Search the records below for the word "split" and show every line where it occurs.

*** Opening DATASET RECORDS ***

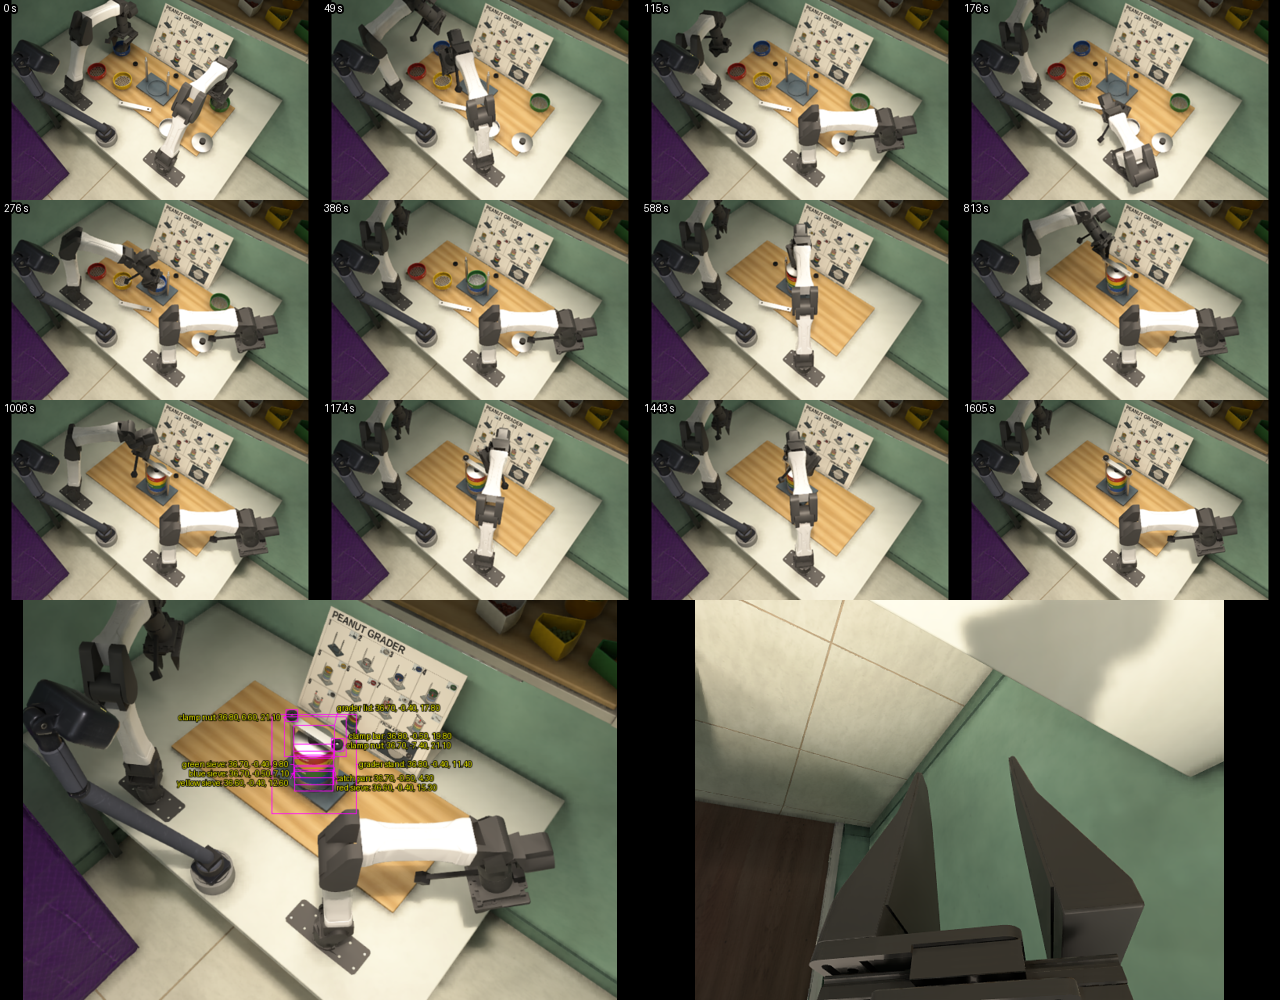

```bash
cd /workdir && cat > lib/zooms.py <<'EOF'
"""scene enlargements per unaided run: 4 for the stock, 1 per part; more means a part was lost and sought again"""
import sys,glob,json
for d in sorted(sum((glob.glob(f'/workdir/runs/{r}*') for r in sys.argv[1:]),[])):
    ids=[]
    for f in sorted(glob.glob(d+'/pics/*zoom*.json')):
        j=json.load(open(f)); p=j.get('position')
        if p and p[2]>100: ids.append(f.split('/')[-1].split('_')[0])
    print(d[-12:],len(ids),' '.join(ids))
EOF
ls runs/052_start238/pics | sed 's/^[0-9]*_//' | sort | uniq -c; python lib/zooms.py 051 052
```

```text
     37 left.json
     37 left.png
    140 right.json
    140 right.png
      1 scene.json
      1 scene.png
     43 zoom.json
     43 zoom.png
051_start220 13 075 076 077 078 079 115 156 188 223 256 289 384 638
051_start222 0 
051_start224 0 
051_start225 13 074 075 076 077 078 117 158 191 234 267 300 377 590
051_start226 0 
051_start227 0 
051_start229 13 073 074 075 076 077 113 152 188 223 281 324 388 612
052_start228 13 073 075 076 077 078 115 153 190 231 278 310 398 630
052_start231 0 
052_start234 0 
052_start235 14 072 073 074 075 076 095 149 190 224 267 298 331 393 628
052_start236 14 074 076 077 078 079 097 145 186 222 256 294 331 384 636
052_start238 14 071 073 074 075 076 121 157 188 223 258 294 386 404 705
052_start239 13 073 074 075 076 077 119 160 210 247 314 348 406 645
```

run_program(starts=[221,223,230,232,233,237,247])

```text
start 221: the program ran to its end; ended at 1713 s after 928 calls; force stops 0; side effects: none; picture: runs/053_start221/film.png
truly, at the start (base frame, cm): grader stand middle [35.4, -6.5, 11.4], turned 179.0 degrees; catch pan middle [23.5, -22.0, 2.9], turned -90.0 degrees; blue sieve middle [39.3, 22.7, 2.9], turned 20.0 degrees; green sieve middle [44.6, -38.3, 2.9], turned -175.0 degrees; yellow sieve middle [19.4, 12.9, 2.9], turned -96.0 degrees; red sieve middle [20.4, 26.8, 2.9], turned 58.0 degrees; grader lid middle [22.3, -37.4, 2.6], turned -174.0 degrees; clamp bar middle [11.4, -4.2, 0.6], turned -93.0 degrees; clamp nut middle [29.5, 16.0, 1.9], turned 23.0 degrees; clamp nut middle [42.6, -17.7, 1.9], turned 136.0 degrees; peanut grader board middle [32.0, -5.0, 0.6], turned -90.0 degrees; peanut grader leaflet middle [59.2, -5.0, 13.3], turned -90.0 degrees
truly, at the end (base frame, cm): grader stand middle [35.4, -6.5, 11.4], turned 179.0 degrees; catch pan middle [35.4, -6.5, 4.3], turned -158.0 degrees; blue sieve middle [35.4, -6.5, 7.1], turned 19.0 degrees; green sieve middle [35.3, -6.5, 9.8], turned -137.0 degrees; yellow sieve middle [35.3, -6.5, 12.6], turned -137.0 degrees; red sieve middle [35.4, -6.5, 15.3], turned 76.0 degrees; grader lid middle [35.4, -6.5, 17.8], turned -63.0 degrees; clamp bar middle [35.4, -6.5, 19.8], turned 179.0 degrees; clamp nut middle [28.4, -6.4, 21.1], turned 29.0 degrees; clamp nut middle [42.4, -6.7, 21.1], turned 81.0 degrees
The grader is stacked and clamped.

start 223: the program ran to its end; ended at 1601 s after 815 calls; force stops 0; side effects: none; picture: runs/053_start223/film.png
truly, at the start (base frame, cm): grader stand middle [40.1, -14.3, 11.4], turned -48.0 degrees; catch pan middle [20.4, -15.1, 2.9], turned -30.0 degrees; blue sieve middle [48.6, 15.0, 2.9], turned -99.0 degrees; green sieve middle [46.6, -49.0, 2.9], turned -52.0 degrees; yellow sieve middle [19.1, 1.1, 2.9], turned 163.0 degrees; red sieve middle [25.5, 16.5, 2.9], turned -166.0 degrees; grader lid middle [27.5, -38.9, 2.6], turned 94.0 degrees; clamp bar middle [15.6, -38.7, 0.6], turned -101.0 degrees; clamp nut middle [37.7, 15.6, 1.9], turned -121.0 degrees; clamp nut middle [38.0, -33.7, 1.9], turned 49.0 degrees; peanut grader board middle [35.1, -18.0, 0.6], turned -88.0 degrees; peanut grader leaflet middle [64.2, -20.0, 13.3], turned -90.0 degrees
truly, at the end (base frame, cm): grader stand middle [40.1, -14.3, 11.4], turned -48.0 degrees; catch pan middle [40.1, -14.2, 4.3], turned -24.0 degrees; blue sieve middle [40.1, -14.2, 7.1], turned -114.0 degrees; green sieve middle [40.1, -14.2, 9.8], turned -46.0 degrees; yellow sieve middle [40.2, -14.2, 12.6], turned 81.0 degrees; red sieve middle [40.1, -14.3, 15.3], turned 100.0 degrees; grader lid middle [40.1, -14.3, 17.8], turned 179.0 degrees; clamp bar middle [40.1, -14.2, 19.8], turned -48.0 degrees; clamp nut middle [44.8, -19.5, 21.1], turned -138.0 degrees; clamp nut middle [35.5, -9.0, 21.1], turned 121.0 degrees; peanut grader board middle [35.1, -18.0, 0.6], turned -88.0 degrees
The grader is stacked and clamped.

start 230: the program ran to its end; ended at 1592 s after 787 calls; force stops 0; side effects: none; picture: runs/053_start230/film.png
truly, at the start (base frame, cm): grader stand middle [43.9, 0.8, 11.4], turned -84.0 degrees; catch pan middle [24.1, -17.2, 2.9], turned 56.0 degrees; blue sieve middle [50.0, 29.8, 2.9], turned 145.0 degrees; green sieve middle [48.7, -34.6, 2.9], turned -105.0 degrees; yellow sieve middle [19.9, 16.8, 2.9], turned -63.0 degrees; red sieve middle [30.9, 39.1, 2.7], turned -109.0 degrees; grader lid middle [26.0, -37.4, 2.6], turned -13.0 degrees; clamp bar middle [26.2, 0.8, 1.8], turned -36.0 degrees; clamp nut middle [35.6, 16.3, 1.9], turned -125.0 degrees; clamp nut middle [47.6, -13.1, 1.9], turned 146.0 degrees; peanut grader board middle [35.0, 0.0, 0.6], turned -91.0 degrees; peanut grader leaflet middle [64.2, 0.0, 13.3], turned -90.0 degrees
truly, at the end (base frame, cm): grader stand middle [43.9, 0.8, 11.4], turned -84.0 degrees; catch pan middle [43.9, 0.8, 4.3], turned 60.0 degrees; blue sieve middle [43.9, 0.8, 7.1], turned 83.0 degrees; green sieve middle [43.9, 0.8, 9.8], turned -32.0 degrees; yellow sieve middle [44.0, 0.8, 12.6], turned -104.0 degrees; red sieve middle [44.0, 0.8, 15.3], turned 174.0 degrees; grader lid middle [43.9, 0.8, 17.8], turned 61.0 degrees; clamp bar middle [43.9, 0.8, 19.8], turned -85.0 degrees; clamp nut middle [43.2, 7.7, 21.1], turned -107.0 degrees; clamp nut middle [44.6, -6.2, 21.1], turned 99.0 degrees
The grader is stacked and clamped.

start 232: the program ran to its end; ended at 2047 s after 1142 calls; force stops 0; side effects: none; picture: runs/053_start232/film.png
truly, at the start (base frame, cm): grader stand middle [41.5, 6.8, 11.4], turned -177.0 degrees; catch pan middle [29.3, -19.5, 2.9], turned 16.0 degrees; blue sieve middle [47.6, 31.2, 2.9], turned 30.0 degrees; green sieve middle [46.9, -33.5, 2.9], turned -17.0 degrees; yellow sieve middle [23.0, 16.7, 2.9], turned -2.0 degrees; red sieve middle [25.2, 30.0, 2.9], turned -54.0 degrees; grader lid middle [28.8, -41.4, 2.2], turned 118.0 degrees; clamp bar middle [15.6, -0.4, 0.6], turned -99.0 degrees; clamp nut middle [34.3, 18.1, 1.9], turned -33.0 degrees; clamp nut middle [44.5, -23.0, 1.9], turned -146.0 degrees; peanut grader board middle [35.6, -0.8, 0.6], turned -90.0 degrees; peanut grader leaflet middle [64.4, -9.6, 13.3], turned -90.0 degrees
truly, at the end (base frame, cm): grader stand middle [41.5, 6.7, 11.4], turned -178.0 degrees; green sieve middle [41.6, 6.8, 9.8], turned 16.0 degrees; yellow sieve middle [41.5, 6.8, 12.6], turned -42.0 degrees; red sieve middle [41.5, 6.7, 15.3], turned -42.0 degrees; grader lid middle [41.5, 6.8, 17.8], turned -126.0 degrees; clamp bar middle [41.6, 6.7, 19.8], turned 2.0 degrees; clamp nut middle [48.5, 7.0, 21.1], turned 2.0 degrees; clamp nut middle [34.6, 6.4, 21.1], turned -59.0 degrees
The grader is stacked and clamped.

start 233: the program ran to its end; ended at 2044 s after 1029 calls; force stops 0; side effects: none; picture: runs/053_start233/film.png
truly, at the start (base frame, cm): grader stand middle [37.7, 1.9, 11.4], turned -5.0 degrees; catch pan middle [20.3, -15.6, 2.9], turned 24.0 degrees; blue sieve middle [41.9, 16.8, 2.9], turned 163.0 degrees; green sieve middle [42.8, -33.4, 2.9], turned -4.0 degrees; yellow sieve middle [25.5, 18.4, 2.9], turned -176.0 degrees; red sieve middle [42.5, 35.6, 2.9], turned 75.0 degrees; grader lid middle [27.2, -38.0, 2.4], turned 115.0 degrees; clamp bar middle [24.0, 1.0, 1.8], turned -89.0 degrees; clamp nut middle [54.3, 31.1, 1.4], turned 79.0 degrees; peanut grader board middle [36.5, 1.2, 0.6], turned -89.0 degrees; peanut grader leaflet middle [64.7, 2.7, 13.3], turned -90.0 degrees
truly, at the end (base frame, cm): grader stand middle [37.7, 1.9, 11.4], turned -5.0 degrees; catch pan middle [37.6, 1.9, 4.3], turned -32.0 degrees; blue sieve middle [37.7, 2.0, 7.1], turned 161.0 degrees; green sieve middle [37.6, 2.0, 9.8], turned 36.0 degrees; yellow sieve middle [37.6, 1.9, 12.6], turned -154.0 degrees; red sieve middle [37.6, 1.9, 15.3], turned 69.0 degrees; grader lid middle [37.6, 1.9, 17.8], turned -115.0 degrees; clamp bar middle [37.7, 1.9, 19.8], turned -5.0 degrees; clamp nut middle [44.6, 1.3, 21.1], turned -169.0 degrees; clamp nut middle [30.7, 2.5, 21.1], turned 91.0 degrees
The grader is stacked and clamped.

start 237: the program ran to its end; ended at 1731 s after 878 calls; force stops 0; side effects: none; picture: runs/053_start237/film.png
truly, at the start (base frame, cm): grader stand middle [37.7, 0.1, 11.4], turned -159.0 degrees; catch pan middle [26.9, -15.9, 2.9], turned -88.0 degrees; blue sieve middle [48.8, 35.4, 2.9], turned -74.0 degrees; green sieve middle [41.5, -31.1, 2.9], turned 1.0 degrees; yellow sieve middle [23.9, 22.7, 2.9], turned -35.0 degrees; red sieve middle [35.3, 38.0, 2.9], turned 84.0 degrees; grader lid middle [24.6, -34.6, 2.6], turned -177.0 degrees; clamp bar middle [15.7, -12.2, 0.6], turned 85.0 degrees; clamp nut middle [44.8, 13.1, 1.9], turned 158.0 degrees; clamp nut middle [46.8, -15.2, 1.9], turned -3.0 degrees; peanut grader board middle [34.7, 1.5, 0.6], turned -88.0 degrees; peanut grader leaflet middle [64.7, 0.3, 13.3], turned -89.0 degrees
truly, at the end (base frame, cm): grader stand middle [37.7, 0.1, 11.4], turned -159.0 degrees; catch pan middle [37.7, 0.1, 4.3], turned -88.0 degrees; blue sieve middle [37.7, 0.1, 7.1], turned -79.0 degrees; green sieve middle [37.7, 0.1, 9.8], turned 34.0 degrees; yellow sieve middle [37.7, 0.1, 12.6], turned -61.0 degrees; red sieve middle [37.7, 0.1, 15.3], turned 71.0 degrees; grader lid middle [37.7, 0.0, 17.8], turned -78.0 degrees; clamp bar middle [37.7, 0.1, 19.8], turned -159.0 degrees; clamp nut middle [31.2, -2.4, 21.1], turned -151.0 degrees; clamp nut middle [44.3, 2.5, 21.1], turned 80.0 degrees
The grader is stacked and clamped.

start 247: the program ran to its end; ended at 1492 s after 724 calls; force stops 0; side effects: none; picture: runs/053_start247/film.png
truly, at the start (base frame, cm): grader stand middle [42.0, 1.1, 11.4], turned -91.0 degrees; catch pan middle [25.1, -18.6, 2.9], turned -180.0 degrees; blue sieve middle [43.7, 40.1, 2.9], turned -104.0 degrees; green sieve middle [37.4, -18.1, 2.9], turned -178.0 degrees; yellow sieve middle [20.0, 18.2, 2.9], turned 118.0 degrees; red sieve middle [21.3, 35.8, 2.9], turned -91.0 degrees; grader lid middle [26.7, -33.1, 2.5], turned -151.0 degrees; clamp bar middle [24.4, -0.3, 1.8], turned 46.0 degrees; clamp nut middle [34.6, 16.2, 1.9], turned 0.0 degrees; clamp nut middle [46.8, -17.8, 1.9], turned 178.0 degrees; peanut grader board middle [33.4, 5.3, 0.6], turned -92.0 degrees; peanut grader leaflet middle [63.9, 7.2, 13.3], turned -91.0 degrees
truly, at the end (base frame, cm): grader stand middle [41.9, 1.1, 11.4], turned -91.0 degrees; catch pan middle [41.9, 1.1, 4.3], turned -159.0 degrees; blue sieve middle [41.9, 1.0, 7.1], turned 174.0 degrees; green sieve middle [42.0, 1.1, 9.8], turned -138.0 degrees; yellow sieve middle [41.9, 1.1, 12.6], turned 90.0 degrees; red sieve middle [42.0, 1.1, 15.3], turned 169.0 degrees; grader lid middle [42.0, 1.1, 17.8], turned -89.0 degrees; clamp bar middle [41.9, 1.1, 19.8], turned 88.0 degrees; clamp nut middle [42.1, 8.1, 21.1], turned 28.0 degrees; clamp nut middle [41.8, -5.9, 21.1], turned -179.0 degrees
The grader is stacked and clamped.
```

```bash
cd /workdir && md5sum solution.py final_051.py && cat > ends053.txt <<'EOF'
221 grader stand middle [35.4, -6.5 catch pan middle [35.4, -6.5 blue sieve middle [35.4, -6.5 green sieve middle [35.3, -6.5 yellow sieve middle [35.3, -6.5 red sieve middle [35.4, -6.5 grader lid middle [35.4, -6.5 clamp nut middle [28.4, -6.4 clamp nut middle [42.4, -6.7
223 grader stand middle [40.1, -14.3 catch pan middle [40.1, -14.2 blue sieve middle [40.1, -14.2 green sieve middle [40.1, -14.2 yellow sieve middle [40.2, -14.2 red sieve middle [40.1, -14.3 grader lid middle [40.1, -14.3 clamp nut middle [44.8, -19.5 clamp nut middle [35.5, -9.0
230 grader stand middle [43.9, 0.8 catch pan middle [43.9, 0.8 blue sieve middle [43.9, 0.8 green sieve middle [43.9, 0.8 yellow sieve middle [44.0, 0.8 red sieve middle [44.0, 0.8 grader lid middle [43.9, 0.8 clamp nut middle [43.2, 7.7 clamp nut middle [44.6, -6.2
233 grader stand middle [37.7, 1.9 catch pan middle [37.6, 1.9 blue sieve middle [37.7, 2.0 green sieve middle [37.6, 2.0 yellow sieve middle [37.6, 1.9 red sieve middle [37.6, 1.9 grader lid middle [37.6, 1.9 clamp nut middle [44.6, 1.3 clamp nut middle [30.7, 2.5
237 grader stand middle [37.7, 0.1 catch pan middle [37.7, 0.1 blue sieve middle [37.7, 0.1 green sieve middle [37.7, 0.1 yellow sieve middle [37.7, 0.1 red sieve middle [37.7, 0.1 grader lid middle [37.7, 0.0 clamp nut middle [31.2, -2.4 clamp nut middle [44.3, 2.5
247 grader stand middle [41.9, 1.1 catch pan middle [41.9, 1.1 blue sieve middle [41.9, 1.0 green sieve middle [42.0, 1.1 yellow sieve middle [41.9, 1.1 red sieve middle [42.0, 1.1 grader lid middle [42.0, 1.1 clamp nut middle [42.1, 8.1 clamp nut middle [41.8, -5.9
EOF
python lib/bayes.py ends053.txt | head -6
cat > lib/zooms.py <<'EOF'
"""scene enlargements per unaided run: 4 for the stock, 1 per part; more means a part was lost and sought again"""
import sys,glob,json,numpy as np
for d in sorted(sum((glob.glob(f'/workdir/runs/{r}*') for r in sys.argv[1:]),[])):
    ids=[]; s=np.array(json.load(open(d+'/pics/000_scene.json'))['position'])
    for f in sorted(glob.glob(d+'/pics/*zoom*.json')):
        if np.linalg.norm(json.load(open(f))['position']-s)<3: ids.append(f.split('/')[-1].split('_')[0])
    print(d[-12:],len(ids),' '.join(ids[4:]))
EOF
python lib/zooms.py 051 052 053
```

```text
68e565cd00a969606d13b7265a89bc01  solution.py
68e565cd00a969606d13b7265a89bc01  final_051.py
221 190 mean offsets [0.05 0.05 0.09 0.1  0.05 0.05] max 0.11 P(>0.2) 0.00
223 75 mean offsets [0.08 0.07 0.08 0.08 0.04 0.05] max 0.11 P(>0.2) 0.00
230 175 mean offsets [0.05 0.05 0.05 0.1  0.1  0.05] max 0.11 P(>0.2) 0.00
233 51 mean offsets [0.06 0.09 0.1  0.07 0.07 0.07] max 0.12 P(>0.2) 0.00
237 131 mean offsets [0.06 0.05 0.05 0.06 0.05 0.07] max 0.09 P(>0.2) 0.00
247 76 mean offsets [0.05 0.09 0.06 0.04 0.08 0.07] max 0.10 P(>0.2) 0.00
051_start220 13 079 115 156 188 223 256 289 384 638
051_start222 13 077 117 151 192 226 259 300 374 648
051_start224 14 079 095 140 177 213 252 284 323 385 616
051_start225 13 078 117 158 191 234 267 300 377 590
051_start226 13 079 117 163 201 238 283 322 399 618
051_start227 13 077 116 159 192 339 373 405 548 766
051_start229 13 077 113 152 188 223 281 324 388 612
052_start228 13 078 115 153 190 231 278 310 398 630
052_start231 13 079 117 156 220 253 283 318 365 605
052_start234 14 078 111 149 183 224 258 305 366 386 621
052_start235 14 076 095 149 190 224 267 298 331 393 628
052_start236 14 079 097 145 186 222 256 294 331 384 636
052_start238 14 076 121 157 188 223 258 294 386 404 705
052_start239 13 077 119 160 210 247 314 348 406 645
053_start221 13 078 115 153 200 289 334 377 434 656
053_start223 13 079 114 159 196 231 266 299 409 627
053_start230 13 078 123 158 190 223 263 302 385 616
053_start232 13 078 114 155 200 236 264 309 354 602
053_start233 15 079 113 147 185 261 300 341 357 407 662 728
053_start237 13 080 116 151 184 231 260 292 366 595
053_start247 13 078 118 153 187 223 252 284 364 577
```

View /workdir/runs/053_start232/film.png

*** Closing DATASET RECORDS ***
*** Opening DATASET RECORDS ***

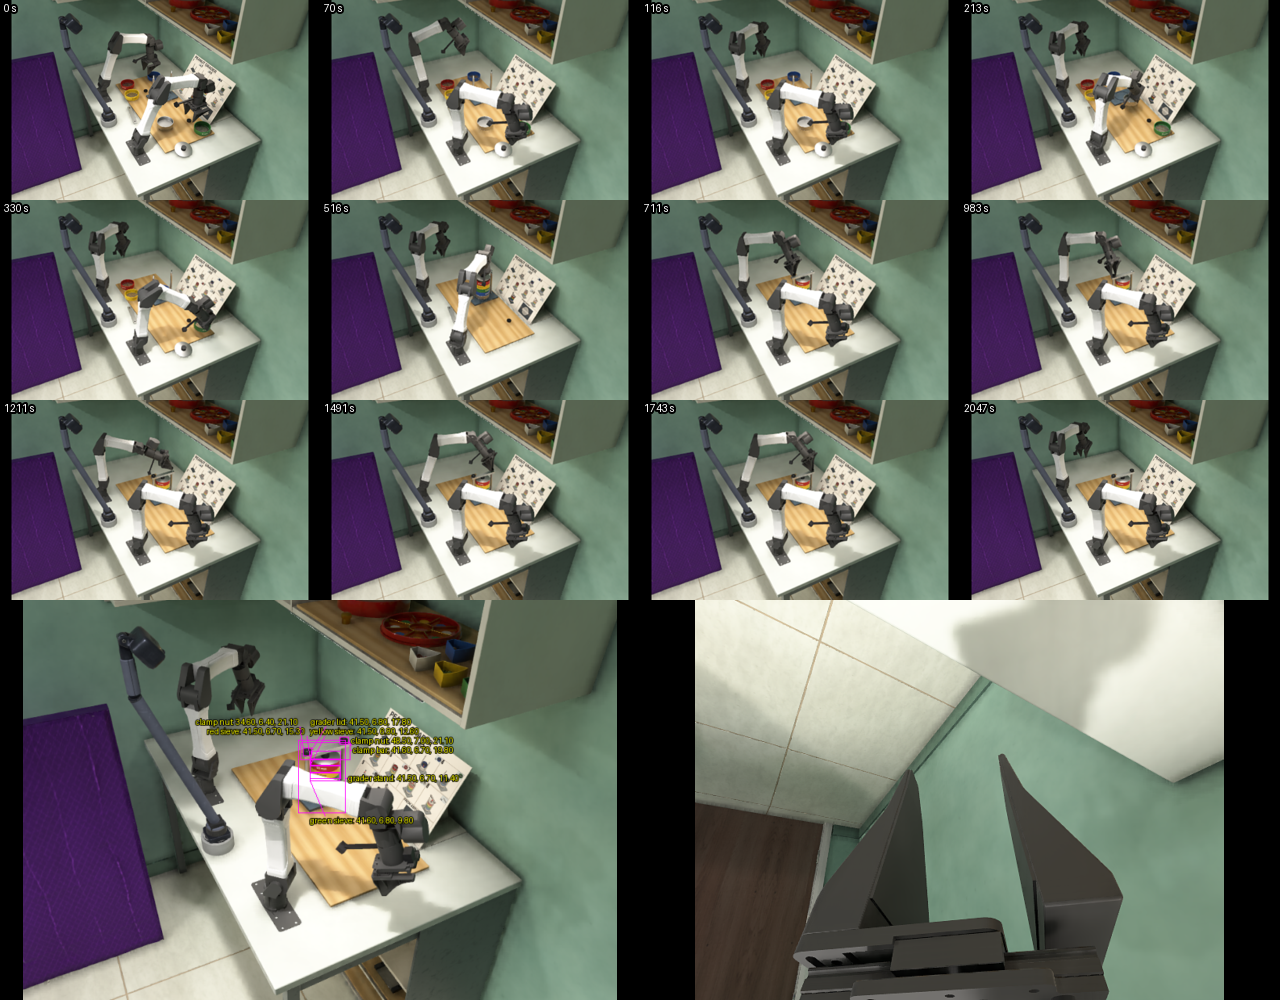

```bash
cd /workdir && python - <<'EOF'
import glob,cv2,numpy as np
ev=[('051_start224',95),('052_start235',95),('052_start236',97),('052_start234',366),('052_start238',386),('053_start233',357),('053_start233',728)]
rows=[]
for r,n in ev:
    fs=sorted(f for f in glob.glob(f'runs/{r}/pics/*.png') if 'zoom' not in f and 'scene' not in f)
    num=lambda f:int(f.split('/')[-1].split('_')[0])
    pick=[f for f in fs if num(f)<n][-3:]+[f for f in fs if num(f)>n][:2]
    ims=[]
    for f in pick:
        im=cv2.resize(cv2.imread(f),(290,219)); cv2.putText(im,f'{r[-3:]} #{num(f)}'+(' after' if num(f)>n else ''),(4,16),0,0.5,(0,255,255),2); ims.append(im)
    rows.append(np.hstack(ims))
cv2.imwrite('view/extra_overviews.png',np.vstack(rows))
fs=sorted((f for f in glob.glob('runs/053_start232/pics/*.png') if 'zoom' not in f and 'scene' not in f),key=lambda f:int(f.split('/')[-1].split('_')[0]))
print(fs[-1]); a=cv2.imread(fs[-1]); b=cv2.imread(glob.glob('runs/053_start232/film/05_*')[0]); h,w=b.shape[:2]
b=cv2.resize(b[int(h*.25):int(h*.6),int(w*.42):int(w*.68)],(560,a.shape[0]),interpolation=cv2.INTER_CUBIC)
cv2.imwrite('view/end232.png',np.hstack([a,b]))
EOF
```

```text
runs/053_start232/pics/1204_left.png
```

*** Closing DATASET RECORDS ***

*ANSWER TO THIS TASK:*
        if p and p[2]>100: ids.append(f.split('/')[-1].split('_')[0])
        if np.linalg.norm(json.load(open(f))['position']-s)<3: ids.append(f.split('/')[-1].split('_')[0])
    num=lambda f:int(f.split('/')[-1].split('_')[0])
fs=sorted((f for f in glob.glob('runs/053_start232/pics/*.png') if 'zoom' not in f and 'scene' not in f),key=lambda f:int(f.split('/')[-1].split('_')[0]))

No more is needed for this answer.